Having been through years of depression, and having found my way out of it by no means other than my own overwhelming desire to laugh until I cried again — to live this life, rather than just move from one work day to the next — I feel like I'm at least remotely qualified to say this.

We all think, because of this world we live in today where everything is available instantly, that there is some magical way to find happiness.  Maybe there is, but don't count on it.  The big-ticket item probably isn't going to give you an ounce of long-term happiness.  A vacation, a new house, a new car, having a child…they may bring you happiness now, but they aren't going to fix you.  You're treating the symptom rather than the disease..

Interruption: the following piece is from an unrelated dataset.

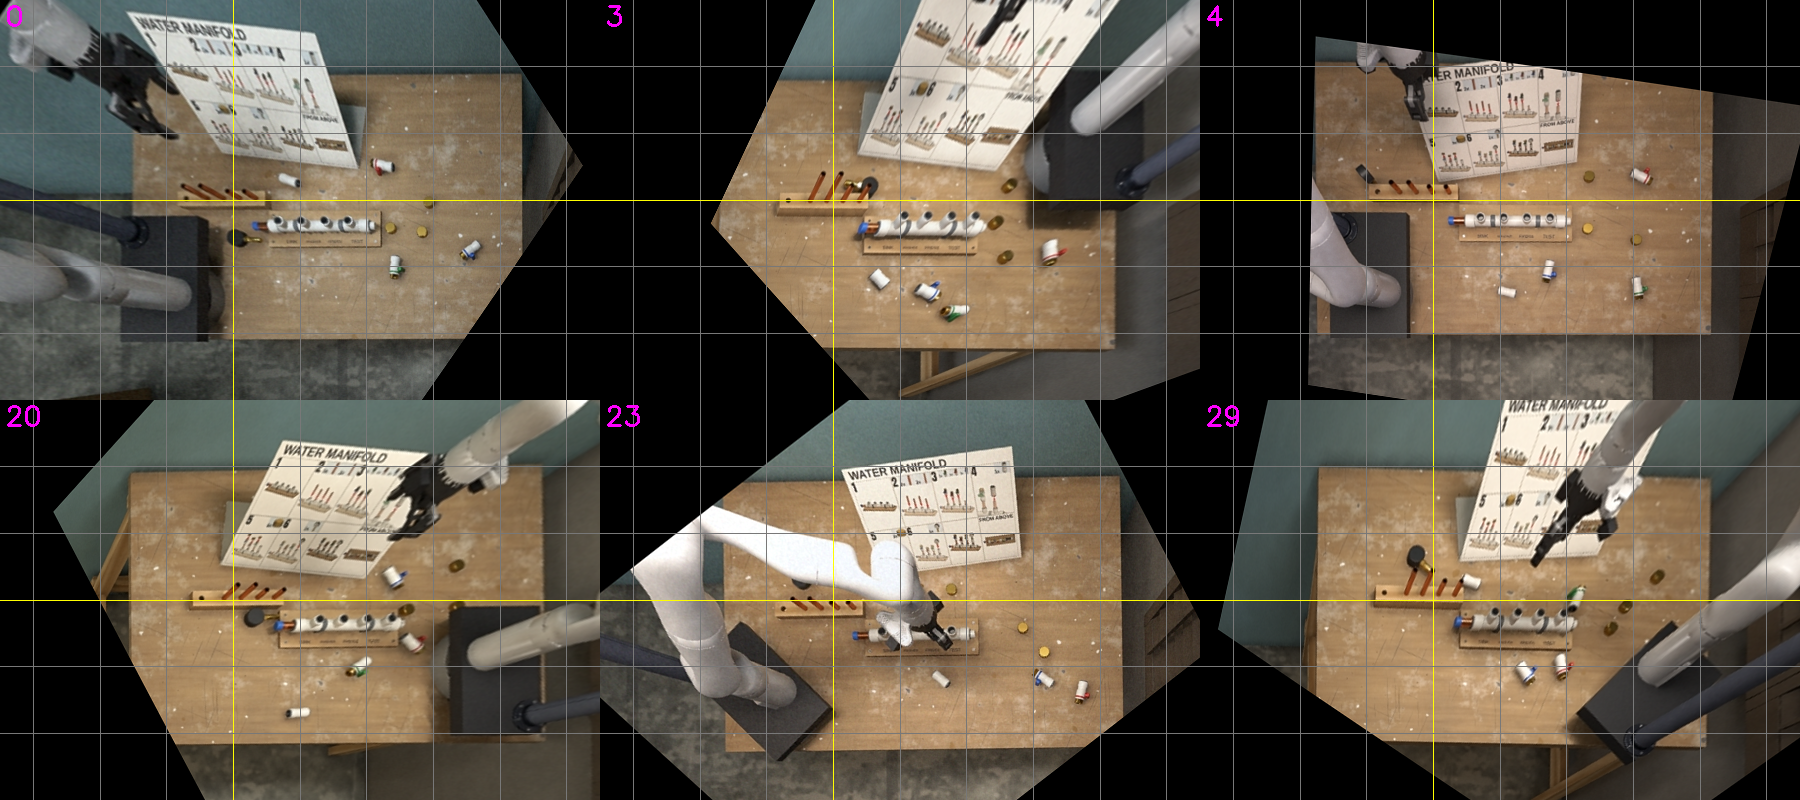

Okay, so I haven't mentioned God up to this point, and The Journey is all about my spiritual journey.  So here goes.  God's timing almost always means one thing: the big fix is going to take a long, long time.  God wants us to find happiness in Him, but he also wants us to learn from what valleys we walk through.  Chances are good that he's not going to put a Big, Red Button™ in front of us.  Instead, we're going to have to take baby steps.  He'll reveal a piece of the puzzle here, and another one there, and at the same time he'll make us look back at all the pieces we've already put together to remember where we are.  In the end, it's just foolishness to expect the home run from God when we need to find a way to make a major change in ourselves — in this case, being content with who we are.

Which brings this whole thing around, full circle.  When we're looking for instant happiness, that's something we can buy.  But the moment — the glory — is fleeting.  It's the lessons learned through struggle that will stick with us and continue to bring us happiness for the rest of our lives.  And, to stick with the analogy, no one remembers the home run forever.  They just happen way too often to be worth remembering.  But, when you're down by one run in the bottom of the ninth, you have a runner on third, and the pitcher is stepping up to the plate, everyone will remember the little tap down the first-base line that gave just enough time for the runner to make it home.

Much in the same way, keep this in mind when it comes to learning how to be happy with who you are: legends aren't made with dime-a-dozen home runs.  Your best choice isn't always swinging for the upper deck.  Sometimes you've got to bunt.